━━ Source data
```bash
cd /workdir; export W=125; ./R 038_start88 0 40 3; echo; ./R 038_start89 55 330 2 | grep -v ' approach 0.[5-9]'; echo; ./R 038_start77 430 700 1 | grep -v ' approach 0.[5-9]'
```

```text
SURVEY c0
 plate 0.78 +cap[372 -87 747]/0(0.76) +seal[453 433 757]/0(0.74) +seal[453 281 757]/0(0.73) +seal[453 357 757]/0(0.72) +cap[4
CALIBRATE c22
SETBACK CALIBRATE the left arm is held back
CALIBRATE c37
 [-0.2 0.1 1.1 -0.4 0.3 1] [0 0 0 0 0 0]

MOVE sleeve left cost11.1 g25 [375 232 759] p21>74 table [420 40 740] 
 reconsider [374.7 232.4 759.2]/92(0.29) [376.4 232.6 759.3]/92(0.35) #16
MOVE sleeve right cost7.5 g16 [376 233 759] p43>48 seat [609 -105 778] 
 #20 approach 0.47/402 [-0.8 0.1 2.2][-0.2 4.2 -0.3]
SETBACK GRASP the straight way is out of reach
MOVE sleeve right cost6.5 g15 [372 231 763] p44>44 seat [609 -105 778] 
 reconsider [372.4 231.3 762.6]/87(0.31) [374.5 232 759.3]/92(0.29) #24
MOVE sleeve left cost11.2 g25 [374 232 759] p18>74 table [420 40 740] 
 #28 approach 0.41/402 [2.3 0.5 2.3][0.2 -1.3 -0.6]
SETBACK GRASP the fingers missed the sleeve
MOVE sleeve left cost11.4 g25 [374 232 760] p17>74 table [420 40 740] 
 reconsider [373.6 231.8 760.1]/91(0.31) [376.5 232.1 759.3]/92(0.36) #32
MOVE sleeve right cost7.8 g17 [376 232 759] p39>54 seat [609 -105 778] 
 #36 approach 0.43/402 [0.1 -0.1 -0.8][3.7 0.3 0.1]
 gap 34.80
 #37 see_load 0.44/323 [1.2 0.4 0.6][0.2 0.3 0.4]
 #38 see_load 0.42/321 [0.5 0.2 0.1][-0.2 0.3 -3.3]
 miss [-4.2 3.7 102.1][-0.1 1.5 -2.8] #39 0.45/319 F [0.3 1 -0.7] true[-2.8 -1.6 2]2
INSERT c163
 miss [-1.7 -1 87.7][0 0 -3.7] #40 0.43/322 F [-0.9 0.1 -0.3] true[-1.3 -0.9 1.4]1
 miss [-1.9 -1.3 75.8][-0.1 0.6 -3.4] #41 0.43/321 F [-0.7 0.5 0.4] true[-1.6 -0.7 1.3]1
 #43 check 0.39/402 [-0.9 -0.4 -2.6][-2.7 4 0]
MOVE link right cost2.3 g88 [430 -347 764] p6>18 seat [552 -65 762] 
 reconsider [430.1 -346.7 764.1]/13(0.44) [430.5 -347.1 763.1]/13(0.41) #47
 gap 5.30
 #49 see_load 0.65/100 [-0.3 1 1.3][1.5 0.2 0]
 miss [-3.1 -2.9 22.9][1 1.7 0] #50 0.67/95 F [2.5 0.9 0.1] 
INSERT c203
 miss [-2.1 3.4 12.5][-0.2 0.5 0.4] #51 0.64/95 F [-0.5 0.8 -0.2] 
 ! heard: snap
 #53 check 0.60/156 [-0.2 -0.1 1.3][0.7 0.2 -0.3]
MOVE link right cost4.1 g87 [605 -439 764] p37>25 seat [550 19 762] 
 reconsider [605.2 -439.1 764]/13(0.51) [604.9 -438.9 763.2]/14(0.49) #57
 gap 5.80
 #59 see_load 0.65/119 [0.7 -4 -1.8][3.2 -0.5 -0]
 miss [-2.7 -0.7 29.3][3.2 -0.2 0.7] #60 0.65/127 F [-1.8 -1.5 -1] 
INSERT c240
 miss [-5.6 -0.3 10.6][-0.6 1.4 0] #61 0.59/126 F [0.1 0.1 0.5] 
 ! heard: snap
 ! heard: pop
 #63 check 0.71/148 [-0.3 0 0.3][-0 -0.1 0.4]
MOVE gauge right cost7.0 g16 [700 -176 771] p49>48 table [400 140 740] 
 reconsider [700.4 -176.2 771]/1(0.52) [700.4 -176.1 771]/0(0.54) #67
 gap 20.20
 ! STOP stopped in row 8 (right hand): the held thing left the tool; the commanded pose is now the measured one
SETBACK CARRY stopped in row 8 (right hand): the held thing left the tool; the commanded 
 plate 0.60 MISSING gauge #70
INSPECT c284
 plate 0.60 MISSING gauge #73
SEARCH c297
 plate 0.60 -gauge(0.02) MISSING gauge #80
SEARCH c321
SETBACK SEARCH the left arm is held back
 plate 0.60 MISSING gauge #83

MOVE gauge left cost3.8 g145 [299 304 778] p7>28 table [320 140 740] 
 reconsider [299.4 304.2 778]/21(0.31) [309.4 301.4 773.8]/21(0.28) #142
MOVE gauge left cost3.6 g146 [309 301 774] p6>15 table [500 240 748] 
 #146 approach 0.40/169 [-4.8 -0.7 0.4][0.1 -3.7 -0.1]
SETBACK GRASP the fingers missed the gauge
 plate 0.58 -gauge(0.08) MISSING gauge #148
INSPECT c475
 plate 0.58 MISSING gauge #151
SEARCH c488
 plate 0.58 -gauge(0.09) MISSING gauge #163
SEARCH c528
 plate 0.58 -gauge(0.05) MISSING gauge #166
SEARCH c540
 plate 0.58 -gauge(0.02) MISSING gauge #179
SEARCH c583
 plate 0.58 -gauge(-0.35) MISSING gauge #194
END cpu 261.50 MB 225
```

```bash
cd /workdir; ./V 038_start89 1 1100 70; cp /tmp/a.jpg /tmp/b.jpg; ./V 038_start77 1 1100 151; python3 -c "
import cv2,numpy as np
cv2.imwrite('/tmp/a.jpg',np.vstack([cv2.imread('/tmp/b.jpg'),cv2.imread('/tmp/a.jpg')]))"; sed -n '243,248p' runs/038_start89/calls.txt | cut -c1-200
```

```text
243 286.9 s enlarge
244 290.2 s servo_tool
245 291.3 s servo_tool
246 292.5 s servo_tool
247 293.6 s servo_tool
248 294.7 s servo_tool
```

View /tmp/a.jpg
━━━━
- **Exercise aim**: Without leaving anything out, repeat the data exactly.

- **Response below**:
```bash
cd /workdir; export W=125; ./R 038_start88 0 40 3; echo; ./R 038_start89 55 330 2 | grep -v ' approach 0.[5-9]'; echo; ./R 038_start77 430 700 1 | grep -v ' approach 0.[5-9]'
```

```text
SURVEY c0
 plate 0.78 +cap[372 -87 747]/0(0.76) +seal[453 433 757]/0(0.74) +seal[453 281 757]/0(0.73) +seal[453 357 757]/0(0.72) +cap[4
CALIBRATE c22
SETBACK CALIBRATE the left arm is held back
CALIBRATE c37
 [-0.2 0.1 1.1 -0.4 0.3 1] [0 0 0 0 0 0]

MOVE sleeve left cost11.1 g25 [375 232 759] p21>74 table [420 40 740] 
 reconsider [374.7 232.4 759.2]/92(0.29) [376.4 232.6 759.3]/92(0.35) #16
MOVE sleeve right cost7.5 g16 [376 233 759] p43>48 seat [609 -105 778] 
 #20 approach 0.47/402 [-0.8 0.1 2.2][-0.2 4.2 -0.3]
SETBACK GRASP the straight way is out of reach
MOVE sleeve right cost6.5 g15 [372 231 763] p44>44 seat [609 -105 778] 
 reconsider [372.4 231.3 762.6]/87(0.31) [374.5 232 759.3]/92(0.29) #24
MOVE sleeve left cost11.2 g25 [374 232 759] p18>74 table [420 40 740] 
 #28 approach 0.41/402 [2.3 0.5 2.3][0.2 -1.3 -0.6]
SETBACK GRASP the fingers missed the sleeve
MOVE sleeve left cost11.4 g25 [374 232 760] p17>74 table [420 40 740] 
 reconsider [373.6 231.8 760.1]/91(0.31) [376.5 232.1 759.3]/92(0.36) #32
MOVE sleeve right cost7.8 g17 [376 232 759] p39>54 seat [609 -105 778] 
 #36 approach 0.43/402 [0.1 -0.1 -0.8][3.7 0.3 0.1]
 gap 34.80
 #37 see_load 0.44/323 [1.2 0.4 0.6][0.2 0.3 0.4]
 #38 see_load 0.42/321 [0.5 0.2 0.1][-0.2 0.3 -3.3]
 miss [-4.2 3.7 102.1][-0.1 1.5 -2.8] #39 0.45/319 F [0.3 1 -0.7] true[-2.8 -1.6 2]2
INSERT c163
 miss [-1.7 -1 87.7][0 0 -3.7] #40 0.43/322 F [-0.9 0.1 -0.3] true[-1.3 -0.9 1.4]1
 miss [-1.9 -1.3 75.8][-0.1 0.6 -3.4] #41 0.43/321 F [-0.7 0.5 0.4] true[-1.6 -0.7 1.3]1
 #43 check 0.39/402 [-0.9 -0.4 -2.6][-2.7 4 0]
MOVE link right cost2.3 g88 [430 -347 764] p6>18 seat [552 -65 762] 
 reconsider [430.1 -346.7 764.1]/13(0.44) [430.5 -347.1 763.1]/13(0.41) #47
 gap 5.30
 #49 see_load 0.65/100 [-0.3 1 1.3][1.5 0.2 0]
 miss [-3.1 -2.9 22.9][1 1.7 0] #50 0.67/95 F [2.5 0.9 0.1] 
INSERT c203
 miss [-2.1 3.4 12.5][-0.2 0.5 0.4] #51 0.64/95 F [-0.5 0.8 -0.2] 
 ! heard: snap
 #53 check 0.60/156 [-0.2 -0.1 1.3][0.7 0.2 -0.3]
MOVE link right cost4.1 g87 [605 -439 764] p37>25 seat [550 19 762] 
 reconsider [605.2 -439.1 764]/13(0.51) [604.9 -438.9 763.2]/14(0.49) #57
 gap 5.80
 #59 see_load 0.65/119 [0.7 -4 -1.8][3.2 -0.5 -0]
 miss [-2.7 -0.7 29.3][3.2 -0.2 0.7] #60 0.65/127 F [-1.8 -1.5 -1] 
INSERT c240
 miss [-5.6 -0.3 10.6][-0.6 1.4 0] #61 0.59/126 F [0.1 0.1 0.5] 
 ! heard: snap
 ! heard: pop
 #63 check 0.71/148 [-0.3 0 0.3][-0 -0.1 0.4]
MOVE gauge right cost7.0 g16 [700 -176 771] p49>48 table [400 140 740] 
 reconsider [700.4 -176.2 771]/1(0.52) [700.4 -176.1 771]/0(0.54) #67
 gap 20.20
 ! STOP stopped in row 8 (right hand): the held thing left the tool; the commanded pose is now the measured one
SETBACK CARRY stopped in row 8 (right hand): the held thing left the tool; the commanded 
 plate 0.60 MISSING gauge #70
INSPECT c284
 plate 0.60 MISSING gauge #73
SEARCH c297
 plate 0.60 -gauge(0.02) MISSING gauge #80
SEARCH c321
SETBACK SEARCH the left arm is held back
 plate 0.60 MISSING gauge #83

MOVE gauge left cost3.8 g145 [299 304 778] p7>28 table [320 140 740] 
 reconsider [299.4 304.2 778]/21(0.31) [309.4 301.4 773.8]/21(0.28) #142
MOVE gauge left cost3.6 g146 [309 301 774] p6>15 table [500 240 748] 
 #146 approach 0.40/169 [-4.8 -0.7 0.4][0.1 -3.7 -0.1]
SETBACK GRASP the fingers missed the gauge
 plate 0.58 -gauge(0.08) MISSING gauge #148
INSPECT c475
 plate 0.58 MISSING gauge #151
SEARCH c488
 plate 0.58 -gauge(0.09) MISSING gauge #163
SEARCH c528
 plate 0.58 -gauge(0.05) MISSING gauge #166
SEARCH c540
 plate 0.58 -gauge(0.02) MISSING gauge #179
SEARCH c583
 plate 0.58 -gauge(-0.35) MISSING gauge #194
END cpu 261.50 MB 225
```

```bash
cd /workdir; ./V 038_start89 1 1100 70; cp /tmp/a.jpg /tmp/b.jpg; ./V 038_start77 1 1100 151; python3 -c "
import cv2,numpy as np
cv2.imwrite('/tmp/a.jpg',np.vstack([cv2.imread('/tmp/b.jpg'),cv2.imread('/tmp/a.jpg')]))"; sed -n '243,248p' runs/038_start89/calls.txt | cut -c1-200
```

```text
243 286.9 s enlarge
244 290.2 s servo_tool
245 291.3 s servo_tool
246 292.5 s servo_tool
247 293.6 s servo_tool
248 294.7 s servo_tool
```

View /tmp/a.jpg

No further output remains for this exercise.